Deux fois, sa vie fut éclairée d’une joie immense : le 10 mai 1981 avec l’alternance dans le pays et le 18 mars 2001 pour l’alternance à Paris. Il devint alors, dans la fidélité totale à Laurent Fabius et le respect entier à Bertrand Delanoë, Maire du 14 ème arrondissement de Paris. Un travail immense l’attendait. Il s’y attela avec modestie et efficacité. Pendant un quart de siècle, il avait parcouru les rues de ce morceau de la capitale pour boiter, distribuer, convaincre. Il en connaissait par coeur les préaux et les salles. Avec la même ardeur, il en arpenta les rues et les places pour construire et secourir. Sur ce territoire, il n’était pas d’élu plus légitime que lui. Le parti socialiste, jamais ingrat en bienfaits pour ceux qui le servent, décida pourtant d’y investir un vert, mon ami Yves Cochet. Pierre Castagnou le prit avec philosophie. Son chagrin était grand. Il le cacha avec grandeur. Le mandat municipal était le plus beau. Il s’y investit à 1000%. Mais si les hommes rendent parfois l’existence bien injuste, le destin n’est pas en reste. Dans l’opposition des décennies, il avait mis son énergie à en sortir, à conjurer la malédiction qui, dans son arrondissement populaire, faisait échouer la Gauche à quelques voix. La plus dure des maladies vint le chercher accédant aux responsabilités. Il l’affronta avec son calme et sa gentillesse. Sans se plaindre ni renoncer. Elle gagna. A un de nos déjeuners du mardi autour de Laurent, nous le vîmes s’asseoir pour la dernière fois à nos cotés. Livide, épuisé, amaigri.C’était saisissant. Il mourut dans les jours qui suivirent.
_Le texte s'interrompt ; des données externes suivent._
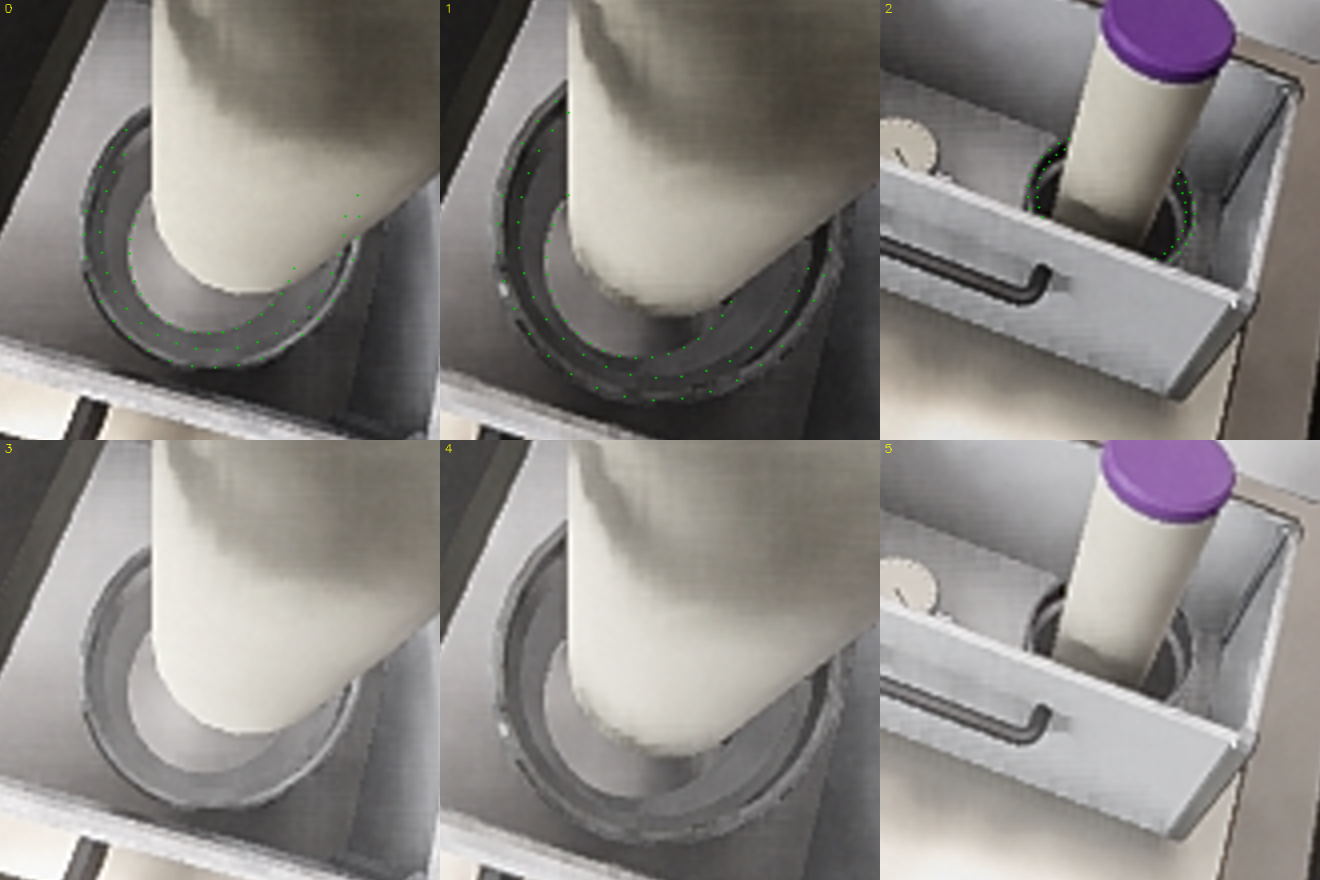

Comme un cardinal à l’Académie, il nous avait rendu sa dernière visite, solennelle et amicale, effrayé ou apaisé, les deux sans doute.
Aujourd’hui ses proche, ses camarades, ses concitoyens, se sont réunis pour dévoiler la plaque de la rue qui portera son nom près de sa mairie, la rue même qu’il voulait appeler « rue de la commune de Paris ». Nous étions plus d’un millier. Personne ne l’avait oublié. Ses amis et ses adversaires. Sa famille et sa section. Ses élèves auxquels il apprenait l’histoire au collège Stanislas et ses compagnons de conviction. Des jeunes et des vieux. Des Français d’ici et d’autres de plus loin. Religions, obédiences et convictions recueillies et pacifiées. Tous, habitants et militants, émus, silencieux, rassemblés.
Au milieu des roses rouges, Pascal Cherki, son successeur, rendit un bel hommage à celui qui, à 14 ans, à leur première rencontre, avait marqué sa vie. Sa femme Claire, elle qui avait tout partagé, les bons jours qui font oublier les épreuves et les mauvais coups sous lesquels on manque de ployer, nous fit rire et pleurer, parlant de son mari comme s’il était encore ici. Bertrand Delanoë lui rendit l’hommage que Paris lui devait. Le Premier magistrat d’une ville doit parfois parler au bord de la tombe de ses conseillers. Il sait les mots qu’il faut employer ou pas. Bertrand lui, sait. Fabius et Jospin, à leur tour, firent le geste que la foule attendait, dévoilant la plaque bleue émaillée sur laquelle le nom de celui qui les avait servis et aimés s’inscrivait. La voix de Mouloudji alors envahit la salle des fêtes de la mairie du 14ème pour une chanson loin des banques et de la récession. « Quand nous chanterons le temps des cerises… ». Fresques et vitraux, tout un décor arts nouveaux, savants allégoriques, ouvriers sublimés, enfants stylisés d’une France forte et généreuse, audacieuse et joyeuse, eurent soudain l’allégresse du Front Populaire. L’espérance cotoyait nos regrets. La promesse de l’avenir se mélangeait au souvenir. Le rayon de soleil venu d’Essaouira, la seconde maison de Pierre, put enfin transpercer la pluie de Paris. Il fallait cette cérémonie. A un juste, justice était rendue.